REPLY: We agree with you, but in this specific case, our intention was to  highlight  AFA ability to induce changes in the expression of the genes linked to lipid metabolism and so to speculate on its potential epigenetic potential (as discussed in pag 14, lines 464-468 and 473-475).

6. In the conclusion, the authors state that "there beneficial effects appear linked to the epigenetic potential of AFA", where are the data in the manuscript to support this statement.

REPLY: Thank you so much for this observation. The sentence has been changed in the conclusions.  

Reviewer 2 Report

The authors evaluated the KlamExtra effects the changes on the glucose, lipid profile, inflammation, oxidative stress and hepatic and adipose tissue effects and abnormal lipid metabolizing gene expression induced by HFD.

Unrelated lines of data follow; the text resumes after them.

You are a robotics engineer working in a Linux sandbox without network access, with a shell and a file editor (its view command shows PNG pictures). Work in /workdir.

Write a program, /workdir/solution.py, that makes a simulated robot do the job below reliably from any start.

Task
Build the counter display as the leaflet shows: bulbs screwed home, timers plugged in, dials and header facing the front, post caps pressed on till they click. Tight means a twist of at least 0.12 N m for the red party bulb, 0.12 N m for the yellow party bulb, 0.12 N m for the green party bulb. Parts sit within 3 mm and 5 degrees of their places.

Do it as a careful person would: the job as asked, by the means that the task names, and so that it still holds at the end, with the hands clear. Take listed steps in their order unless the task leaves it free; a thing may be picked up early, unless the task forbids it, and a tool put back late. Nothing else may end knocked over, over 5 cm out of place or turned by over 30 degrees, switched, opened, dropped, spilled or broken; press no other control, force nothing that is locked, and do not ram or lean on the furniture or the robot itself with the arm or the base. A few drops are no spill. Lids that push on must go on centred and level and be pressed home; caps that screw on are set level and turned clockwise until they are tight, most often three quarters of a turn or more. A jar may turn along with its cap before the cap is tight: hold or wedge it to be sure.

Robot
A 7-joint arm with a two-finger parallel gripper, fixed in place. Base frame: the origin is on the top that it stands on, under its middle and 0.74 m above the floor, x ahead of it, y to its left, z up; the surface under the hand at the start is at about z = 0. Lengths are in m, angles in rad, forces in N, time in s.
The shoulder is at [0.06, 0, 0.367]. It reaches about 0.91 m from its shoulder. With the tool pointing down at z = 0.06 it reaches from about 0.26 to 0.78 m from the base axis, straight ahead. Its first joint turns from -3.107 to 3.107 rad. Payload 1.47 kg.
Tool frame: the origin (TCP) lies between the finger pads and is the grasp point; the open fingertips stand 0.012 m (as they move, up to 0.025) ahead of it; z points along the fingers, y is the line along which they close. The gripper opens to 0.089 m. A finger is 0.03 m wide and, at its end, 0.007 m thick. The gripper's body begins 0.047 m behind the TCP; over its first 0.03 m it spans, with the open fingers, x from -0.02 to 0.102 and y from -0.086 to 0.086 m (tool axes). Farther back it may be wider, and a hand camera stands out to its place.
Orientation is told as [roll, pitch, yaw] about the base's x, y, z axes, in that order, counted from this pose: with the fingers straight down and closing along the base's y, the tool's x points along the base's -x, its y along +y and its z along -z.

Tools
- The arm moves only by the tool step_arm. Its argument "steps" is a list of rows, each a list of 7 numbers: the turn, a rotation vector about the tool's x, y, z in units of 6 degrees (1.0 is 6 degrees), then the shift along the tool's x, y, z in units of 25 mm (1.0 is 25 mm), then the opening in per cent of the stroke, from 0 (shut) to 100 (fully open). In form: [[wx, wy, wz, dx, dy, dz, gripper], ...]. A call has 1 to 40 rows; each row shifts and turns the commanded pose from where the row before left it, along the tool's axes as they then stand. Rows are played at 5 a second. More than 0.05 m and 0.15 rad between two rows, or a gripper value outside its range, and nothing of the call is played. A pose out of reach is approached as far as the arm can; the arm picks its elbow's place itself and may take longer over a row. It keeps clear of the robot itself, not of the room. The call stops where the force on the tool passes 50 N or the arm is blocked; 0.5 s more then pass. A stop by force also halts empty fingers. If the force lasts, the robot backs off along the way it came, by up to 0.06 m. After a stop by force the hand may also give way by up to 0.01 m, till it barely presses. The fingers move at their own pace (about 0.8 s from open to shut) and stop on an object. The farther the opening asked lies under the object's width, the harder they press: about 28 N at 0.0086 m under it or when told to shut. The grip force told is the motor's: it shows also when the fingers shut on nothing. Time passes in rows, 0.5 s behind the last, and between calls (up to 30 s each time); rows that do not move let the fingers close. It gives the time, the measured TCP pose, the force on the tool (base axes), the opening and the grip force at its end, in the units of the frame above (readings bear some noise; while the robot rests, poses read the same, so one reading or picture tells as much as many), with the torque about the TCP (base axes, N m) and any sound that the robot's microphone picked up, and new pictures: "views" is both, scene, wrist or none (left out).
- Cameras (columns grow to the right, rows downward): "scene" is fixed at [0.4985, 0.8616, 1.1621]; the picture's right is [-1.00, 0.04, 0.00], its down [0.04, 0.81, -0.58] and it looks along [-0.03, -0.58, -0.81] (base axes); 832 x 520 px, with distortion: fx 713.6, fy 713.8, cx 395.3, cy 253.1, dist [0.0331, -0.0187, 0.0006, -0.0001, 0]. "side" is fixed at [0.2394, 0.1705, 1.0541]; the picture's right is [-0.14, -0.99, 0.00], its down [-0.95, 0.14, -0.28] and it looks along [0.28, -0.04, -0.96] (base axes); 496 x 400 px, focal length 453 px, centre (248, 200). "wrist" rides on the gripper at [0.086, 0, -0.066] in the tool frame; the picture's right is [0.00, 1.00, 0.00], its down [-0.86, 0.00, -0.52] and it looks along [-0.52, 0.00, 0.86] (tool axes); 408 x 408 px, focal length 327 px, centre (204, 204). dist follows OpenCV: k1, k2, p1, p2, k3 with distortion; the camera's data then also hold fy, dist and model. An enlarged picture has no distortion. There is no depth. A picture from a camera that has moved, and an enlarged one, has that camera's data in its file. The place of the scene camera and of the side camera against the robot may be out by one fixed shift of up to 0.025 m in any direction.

The paper is interesting, materials & methods used are robust, however the authors could include more information regarding the extract used and relate the identified effects to its constituents.

Author Response

Thanks for the positive comments. Sure, to including more information regarding the KlamExtra composition would be helpful to comment and support the observed effects. Unfortunately, the composition of the extract is blinded by patent. The only information from the company regards the origin of KlamExtra, that is a combination of two patented AFA extracts: Klamin® and AphaMax®. The composition of AphaMax has been recently analyzed by Nuzzo et al. and we have reported in the manuscript the related references.

Round 2

Reviewer 1 Report

The authors addressed the reviewer's comments partially.

1. While it is helpful to provide data on 15 weeks (10 weeks after HFD initiation), data should be incorporated into the manuscript and discussed accordingly. Though the authors focused on inter-group comparison, longitudinal analysis is also important for proper interpretation of the findings.

2. The current set of liver histology images (Fig 4A) unfortunately are not readable. 

Compared to the 1st version, English language has been improved to some degree.

Author Response

1. While it is helpful to provide data on 15 weeks (10 weeks after HFD initiation), data should be incorporated into the manuscript and discussed accordingly.

Though the authors focused on inter-group comparison, longitudinal analysis is also important for proper interpretation of the findings.

REPLAY: We thanks the revisor for this further suggestion.  We have added in the manuscript the figure about the analysis at the end of the 10 weeks of HFD (now, Figure 2) and the relative comments in the Results and Discussion.   

2. The current set of liver histology images (Fig 4A) unfortunately are not readable. 

REPLY: We tried to perform new detections of the liver images, acquiring in higher definition. Moreover we have divided Fig.4 in two figures (now, figure 5 for livers and figure 6 for adipose tissues). We hope that in this way, with the liver images larger and more defined, they could be readable.

Author Response File: Author Response.pdf

Round 3

Reviewer 1 Report

The authors addressed this reviewer's comments partially and the manuscript has thus been improved. No more questions raised.

Author Response

Dear Revisor,

Thank you for your support in improving our manuscript.